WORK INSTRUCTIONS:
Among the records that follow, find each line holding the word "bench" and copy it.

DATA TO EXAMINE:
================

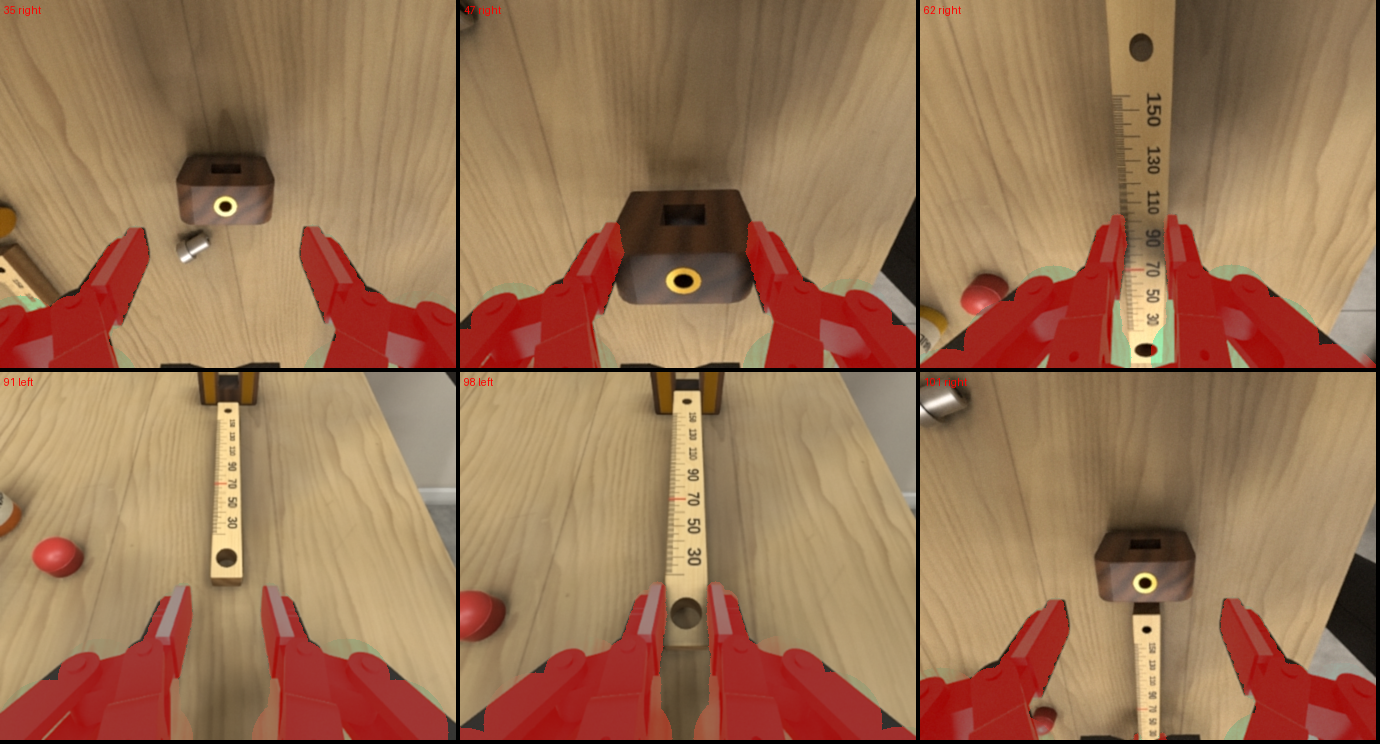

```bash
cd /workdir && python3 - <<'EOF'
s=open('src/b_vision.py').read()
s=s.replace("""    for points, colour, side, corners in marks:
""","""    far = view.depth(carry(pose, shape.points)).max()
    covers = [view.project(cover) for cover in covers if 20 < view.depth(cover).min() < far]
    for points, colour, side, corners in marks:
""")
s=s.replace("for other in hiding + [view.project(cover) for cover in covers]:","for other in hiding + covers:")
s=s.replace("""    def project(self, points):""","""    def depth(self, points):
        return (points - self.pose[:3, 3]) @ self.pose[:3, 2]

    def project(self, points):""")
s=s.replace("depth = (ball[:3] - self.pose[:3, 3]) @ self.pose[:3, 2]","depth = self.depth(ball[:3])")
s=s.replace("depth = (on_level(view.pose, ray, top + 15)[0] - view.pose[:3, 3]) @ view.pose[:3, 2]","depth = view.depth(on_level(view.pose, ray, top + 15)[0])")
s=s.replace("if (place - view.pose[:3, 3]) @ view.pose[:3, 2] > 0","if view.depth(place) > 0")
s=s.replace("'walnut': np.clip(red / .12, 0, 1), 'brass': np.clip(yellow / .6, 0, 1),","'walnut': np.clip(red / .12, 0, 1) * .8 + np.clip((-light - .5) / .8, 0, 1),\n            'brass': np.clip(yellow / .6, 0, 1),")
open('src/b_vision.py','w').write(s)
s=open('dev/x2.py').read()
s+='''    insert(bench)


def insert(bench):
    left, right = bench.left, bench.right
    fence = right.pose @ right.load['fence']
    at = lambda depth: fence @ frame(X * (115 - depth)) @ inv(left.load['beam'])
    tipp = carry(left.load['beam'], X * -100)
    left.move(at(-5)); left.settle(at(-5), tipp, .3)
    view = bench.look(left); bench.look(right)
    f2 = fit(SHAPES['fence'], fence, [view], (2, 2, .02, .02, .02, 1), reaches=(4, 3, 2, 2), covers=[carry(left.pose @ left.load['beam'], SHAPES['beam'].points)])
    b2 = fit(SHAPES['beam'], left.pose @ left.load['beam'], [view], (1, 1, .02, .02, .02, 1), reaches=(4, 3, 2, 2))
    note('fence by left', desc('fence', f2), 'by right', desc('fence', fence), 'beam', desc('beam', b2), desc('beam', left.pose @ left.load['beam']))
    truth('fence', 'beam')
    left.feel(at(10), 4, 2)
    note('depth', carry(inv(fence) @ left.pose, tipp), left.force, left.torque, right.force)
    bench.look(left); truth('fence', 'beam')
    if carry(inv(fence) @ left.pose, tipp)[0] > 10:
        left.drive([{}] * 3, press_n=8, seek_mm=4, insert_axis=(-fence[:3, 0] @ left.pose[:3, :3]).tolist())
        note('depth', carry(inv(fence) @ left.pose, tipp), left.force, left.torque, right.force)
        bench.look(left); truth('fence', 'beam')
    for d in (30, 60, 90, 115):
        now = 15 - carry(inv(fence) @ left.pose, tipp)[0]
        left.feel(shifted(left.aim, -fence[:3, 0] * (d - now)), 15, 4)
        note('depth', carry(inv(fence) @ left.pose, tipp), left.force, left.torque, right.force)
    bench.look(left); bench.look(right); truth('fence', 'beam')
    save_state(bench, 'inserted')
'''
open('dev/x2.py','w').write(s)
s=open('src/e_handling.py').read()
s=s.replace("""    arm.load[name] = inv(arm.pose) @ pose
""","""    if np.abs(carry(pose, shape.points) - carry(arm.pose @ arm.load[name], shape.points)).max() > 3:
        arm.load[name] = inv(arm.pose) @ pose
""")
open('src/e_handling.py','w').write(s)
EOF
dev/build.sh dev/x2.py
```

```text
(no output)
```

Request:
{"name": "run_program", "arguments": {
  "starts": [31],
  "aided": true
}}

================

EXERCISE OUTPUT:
s+='''    insert(bench)
def insert(bench):
    left, right = bench.left, bench.right
    view = bench.look(left); bench.look(right)
    bench.look(left); truth('fence', 'beam')
        bench.look(left); truth('fence', 'beam')
    bench.look(left); bench.look(right); truth('fence', 'beam')
    save_state(bench, 'inserted')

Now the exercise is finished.